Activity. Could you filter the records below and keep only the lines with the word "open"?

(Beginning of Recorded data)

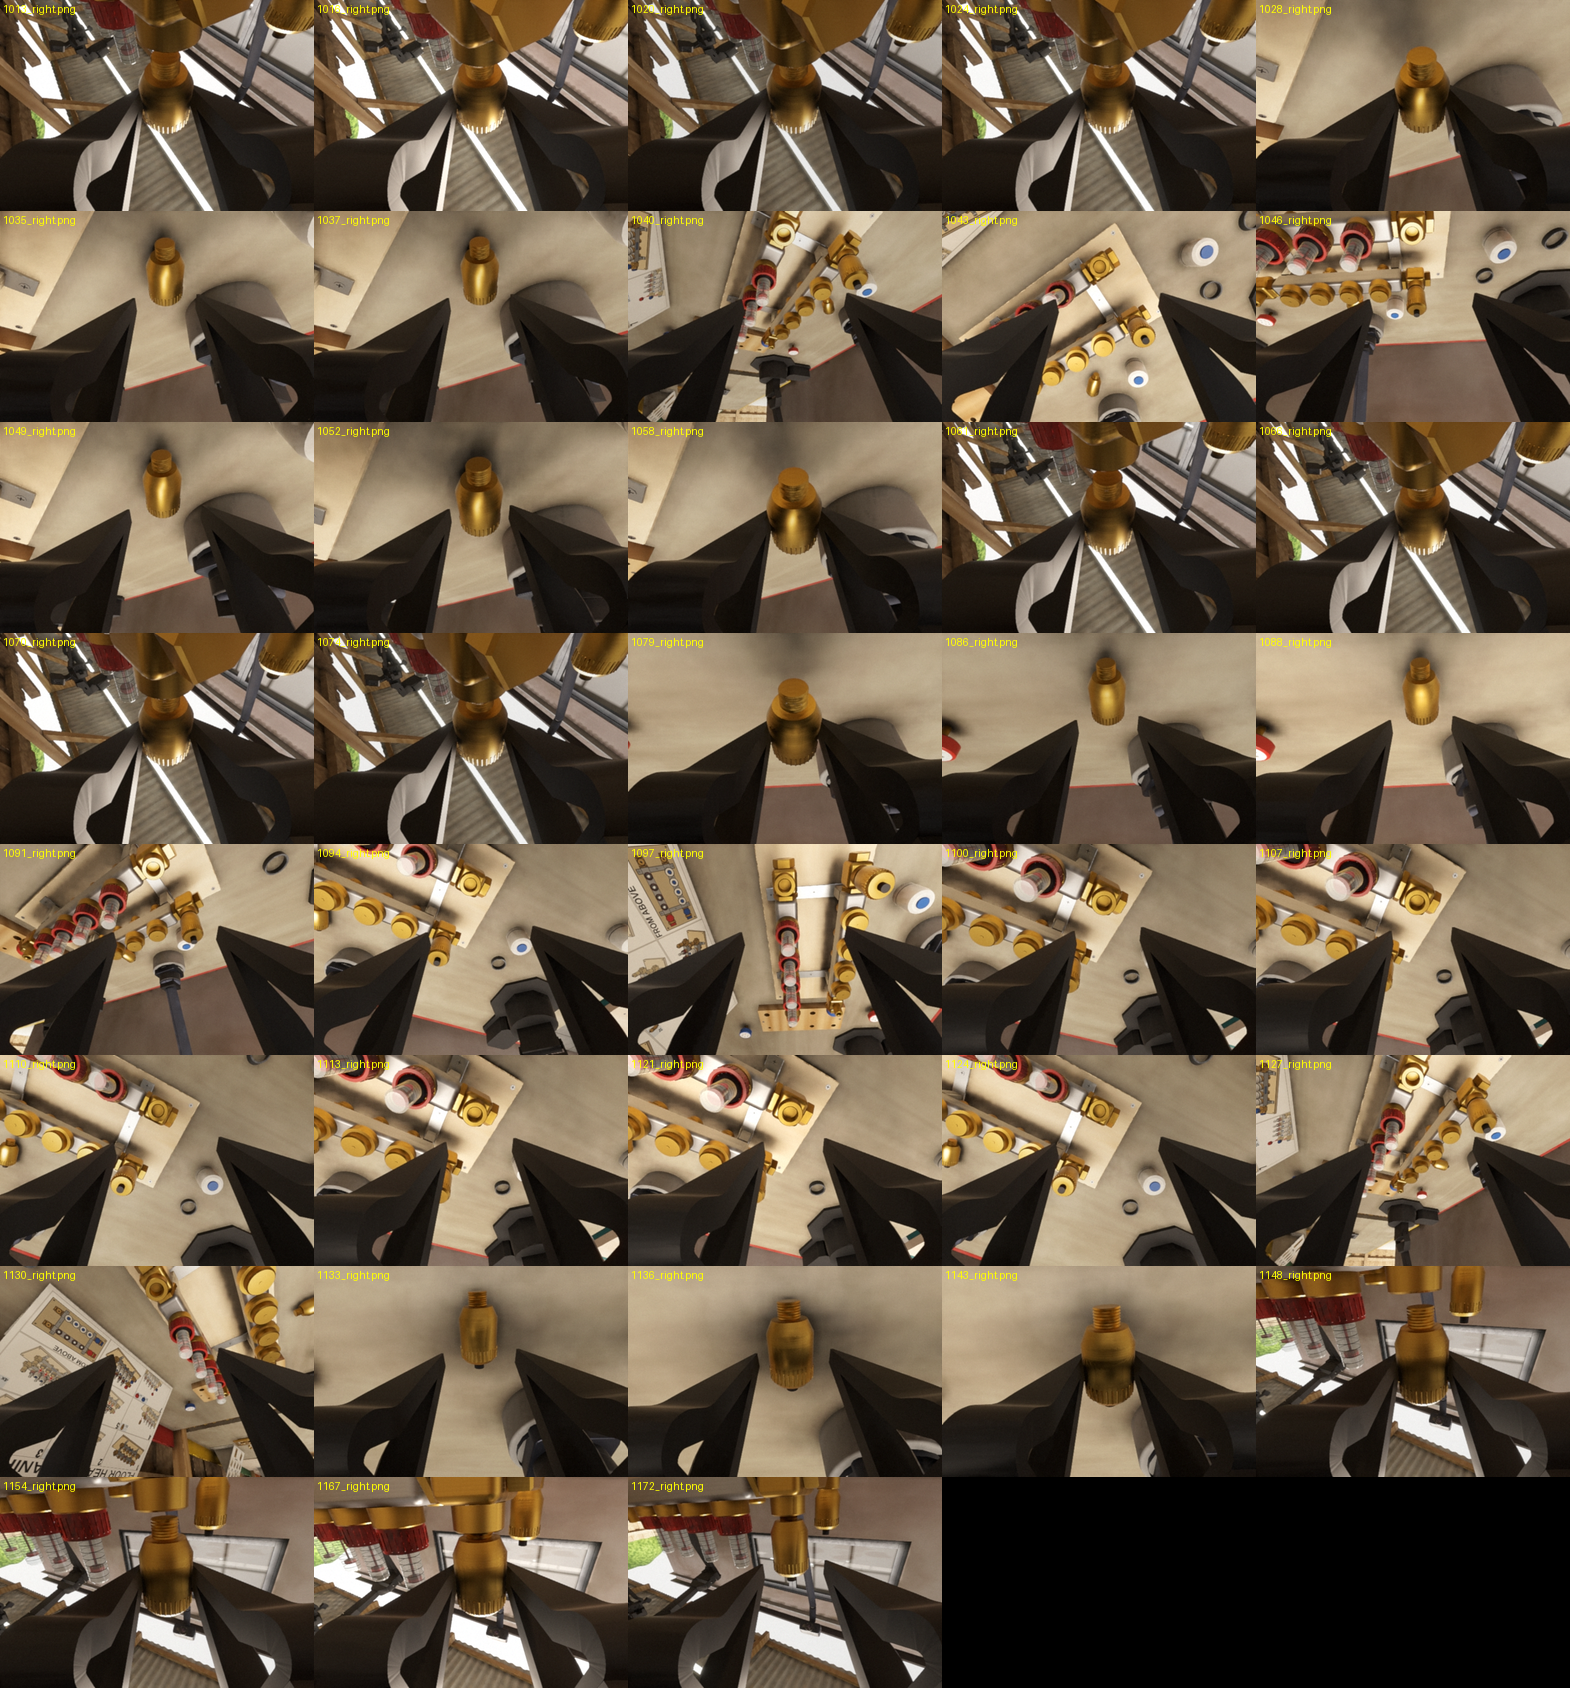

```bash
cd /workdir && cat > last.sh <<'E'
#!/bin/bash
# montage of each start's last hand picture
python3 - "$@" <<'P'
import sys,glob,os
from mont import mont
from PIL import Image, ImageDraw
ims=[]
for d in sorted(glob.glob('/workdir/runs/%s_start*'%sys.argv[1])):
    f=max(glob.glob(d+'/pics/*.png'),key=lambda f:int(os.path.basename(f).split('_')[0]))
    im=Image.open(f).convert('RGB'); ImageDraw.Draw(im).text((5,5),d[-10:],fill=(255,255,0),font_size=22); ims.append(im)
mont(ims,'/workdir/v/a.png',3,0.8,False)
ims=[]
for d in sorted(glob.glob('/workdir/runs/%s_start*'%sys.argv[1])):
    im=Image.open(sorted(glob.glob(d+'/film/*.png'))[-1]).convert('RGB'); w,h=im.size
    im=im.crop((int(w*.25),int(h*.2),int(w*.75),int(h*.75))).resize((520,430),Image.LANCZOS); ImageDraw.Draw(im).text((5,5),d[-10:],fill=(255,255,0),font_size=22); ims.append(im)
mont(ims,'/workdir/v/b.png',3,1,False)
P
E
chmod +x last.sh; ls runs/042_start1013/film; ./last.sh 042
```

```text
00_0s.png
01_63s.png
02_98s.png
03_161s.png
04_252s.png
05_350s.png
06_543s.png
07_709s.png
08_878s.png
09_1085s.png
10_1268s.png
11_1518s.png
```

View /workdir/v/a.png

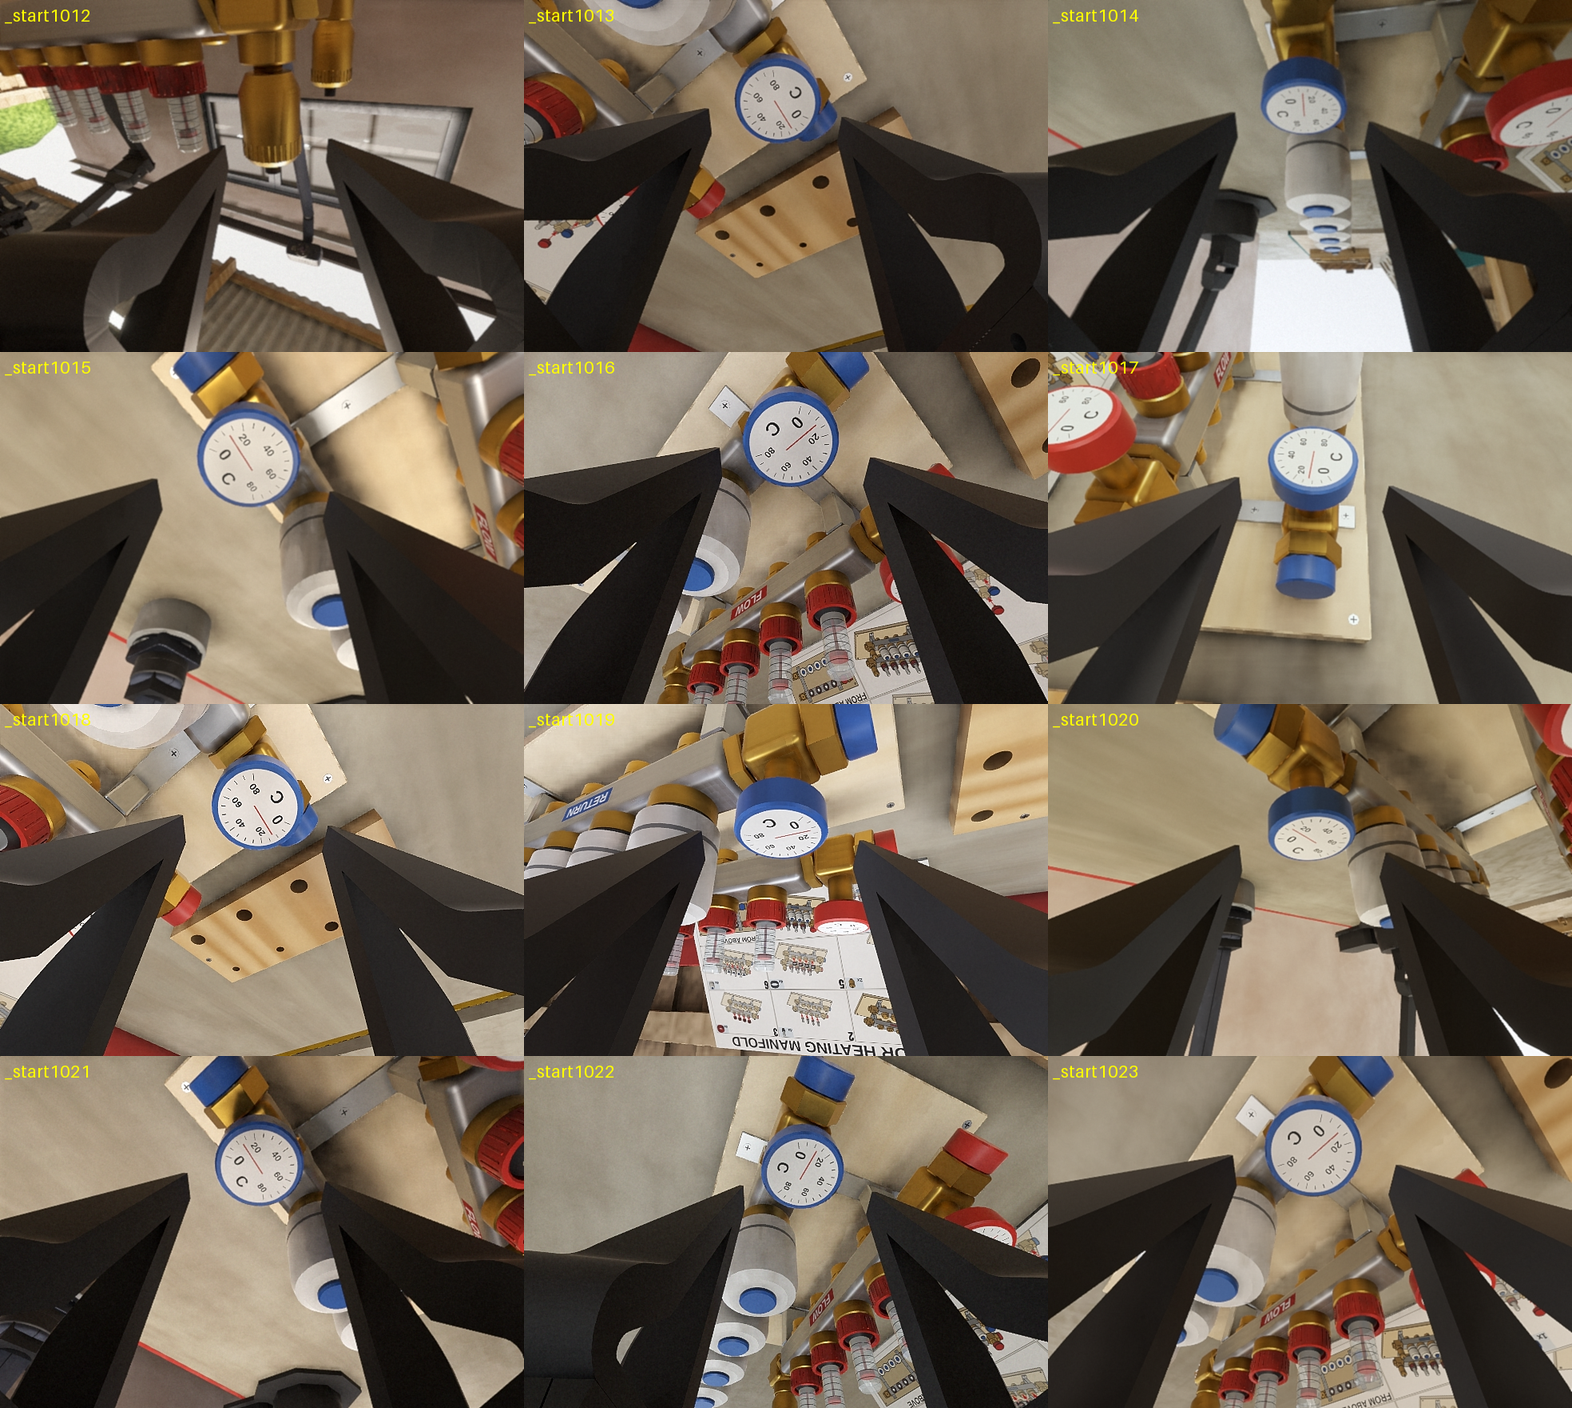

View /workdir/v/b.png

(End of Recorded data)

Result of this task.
    im=Image.open(f).convert('RGB'); ImageDraw.Draw(im).text((5,5),d[-10:],fill=(255,255,0),font_size=22); ims.append(im)
    im=Image.open(sorted(glob.glob(d+'/film/*.png'))[-1]).convert('RGB'); w,h=im.size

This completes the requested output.